14. Before we look at the Rules relating to the MODVAT scheme we must set out the submissions of the learned Attorney General in this regard. He submitted that the raw material suffered excise duty legally and factually. If there had been no MODVAT scheme excise duty on the raw material would be included in the cost of production of the excisable product. The MODVAT scheme did not alter this fundamental position. By virtue of it the cost of the raw material was not reduced. The MODVAT scheme resulted in reducing the excise duty on the excisable product. It was a separate and special facility that had the effect of reducing the excise duty incidence on the excisable product and had no bearing in determining the cost of its production. The credit of excise-duty on the raw material in the register maintained for MODVAT purposes was only a book entry which might be utilised later for payment of excise duty on the excisable product. In other words, it matured when the excisable product was removed from the factory and the stage for payment of excise duty thereon was reached. Actually, credit was taken, that is, availed of or utilised, at the time of the removal of the excisable product. Consequently, the cost of production of the excisable product was not reduced by the amount of the MODVAT credit on the raw material. The credit was a contingent credit. It might be disallowed under certain circumstances. It could not be withdrawn like a credit amount in a bank account. The manufacturer did not have any indefeasible right or title to it. The rules pertaining to the MODVAT scheme made it clear that MODVAT credit was in the nature of a set off or an adjustment.
15. There is no doubt that, were it not for the MODVAT scheme and the credit available on the excise duty paid on the raw material thereunder, the excise duty paid on the raw material would be a factor in determining the cost of the excisable product. The question is : does the MODVAT scheme make a difference?

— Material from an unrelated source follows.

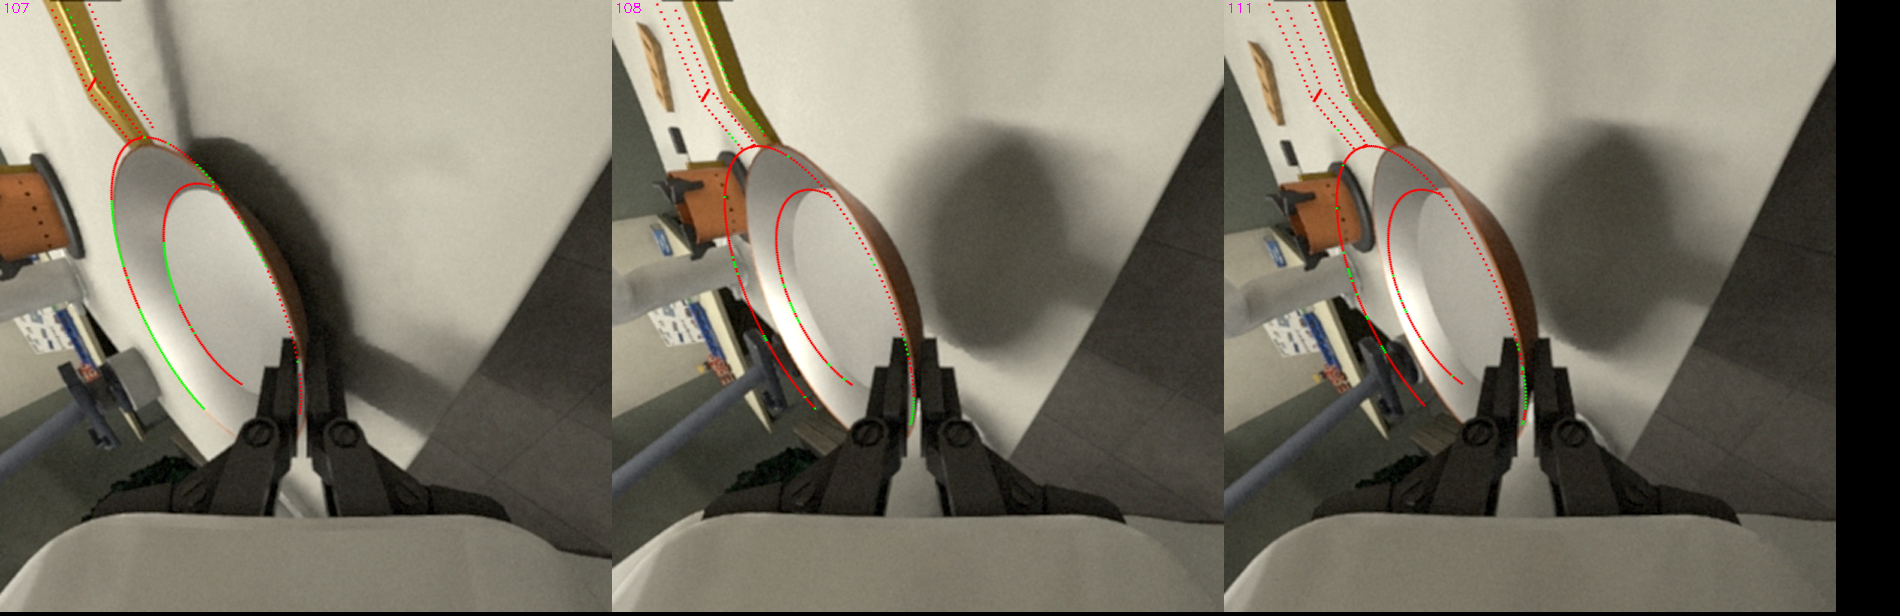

16. The Central Excise Rules, in Chapter V AA, deal with ”The credit of duty paid on excisable goods used as inputs”. The relevant Rules are Rule 57A to Rule 57J. Sub rule (1) of Rule 57A reads thus :
”(1) The provisions of this section shall apply to such finished excisable goods (hereinafter referred to as the ”final products”), as the Central Government may, by notification in the Official Gazette, specify in this behalf, for the purpose of allowing credit of any duty of excise or the additional duty under Section 3 of the Customs Tariff Act, 1975 (51 of 1975), as may be specified in that said notification (hereinafter referred to as the ”specified duty”) paid on the goods used in or in relation to the manufacture of the said final products (whether directly or indirectly and whether contained in the final product or not) (hereinafter referred to as the ”input”) and for utilising the credit so allowed towards payment of duty of excise leviable on the final products, whether under the Act or under any other Act, as may be specified in the said notification, subject to the provisions of this section and the conditions and restrictions that may be specified in the notification :
Provided that the Central Government may specify the goods or classes of goods in respect of which the credit of specified duty may be restricted.”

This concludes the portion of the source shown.